« La distinction qu'on semble devoir faire en droit est
celle entre les vrais pauvres et ceux qui feignent de l'être.
Mais pour ceux qui sont de vrais pauvres, non seulement il
n'est pas conforme à la piété de faire une différence entre les locaux
et les étrangers, mais encore, je le dis avec toute la correction et le
respect nécessaires, cela ne semble pas conforme à la justice. Et au
contraire, lorsqu'il s'agit non pas de vrais pauvres mais de
fainéants, il n'y a pas lieu non plus de faire la distinction entre
pauvres locaux et étrangers. Ceux qui sont des fainéants et des
gens sans propos ni utilité, tant étrangers que locaux, doivent être
punis et l'on doit secourir les vrais pauvres, tant ceux d'ici que les
étrangers ».
Domingo de Soto
Ces propos sur les pauvres étrangers nous viennent de Domingo de
Soto, théologien réputé de la Contre-Réforme, frère d'ordre de
Vitoria et de Las Casas, et comme eux partie prenante à tous les
grands débats de l'Espagne de Charles Quint : sur la légitimité de
la conquête de l'Amérique, comme sur les lois contre la pauvreté qui
risquent de s'avérer être des lois contre les pauvres.

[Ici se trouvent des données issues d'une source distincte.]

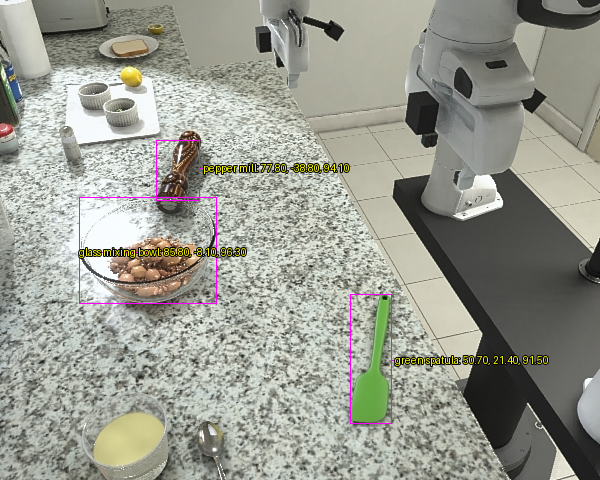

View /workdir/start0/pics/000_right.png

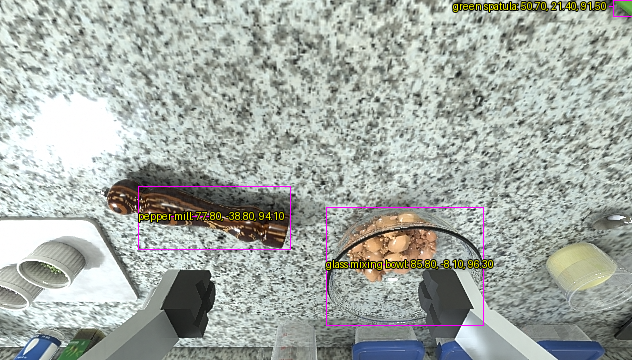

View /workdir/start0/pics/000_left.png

Or, en ce début du XXIe siècle, marqué par une crise qui a ébranlé la
croyance du siècle précédent d'avoir trouvé le sentier d'une
prospérité qui progressivement s'étendrait à tous, la tentation peut
être forte d'une involution de l'action politique, aux dépens des plus
faibles. Et parmi ces plus faibles, comment douter qu'on ne trouve
ceux qui cumulent le double handicap d'être pauvres et étrangers ?
Il est alors peut-être grand temps de réentendre les voix qui se sont
élevées lors des controverses du passé, pour nous aider à être, nous
aussi, à la hauteur des défis de notre temps.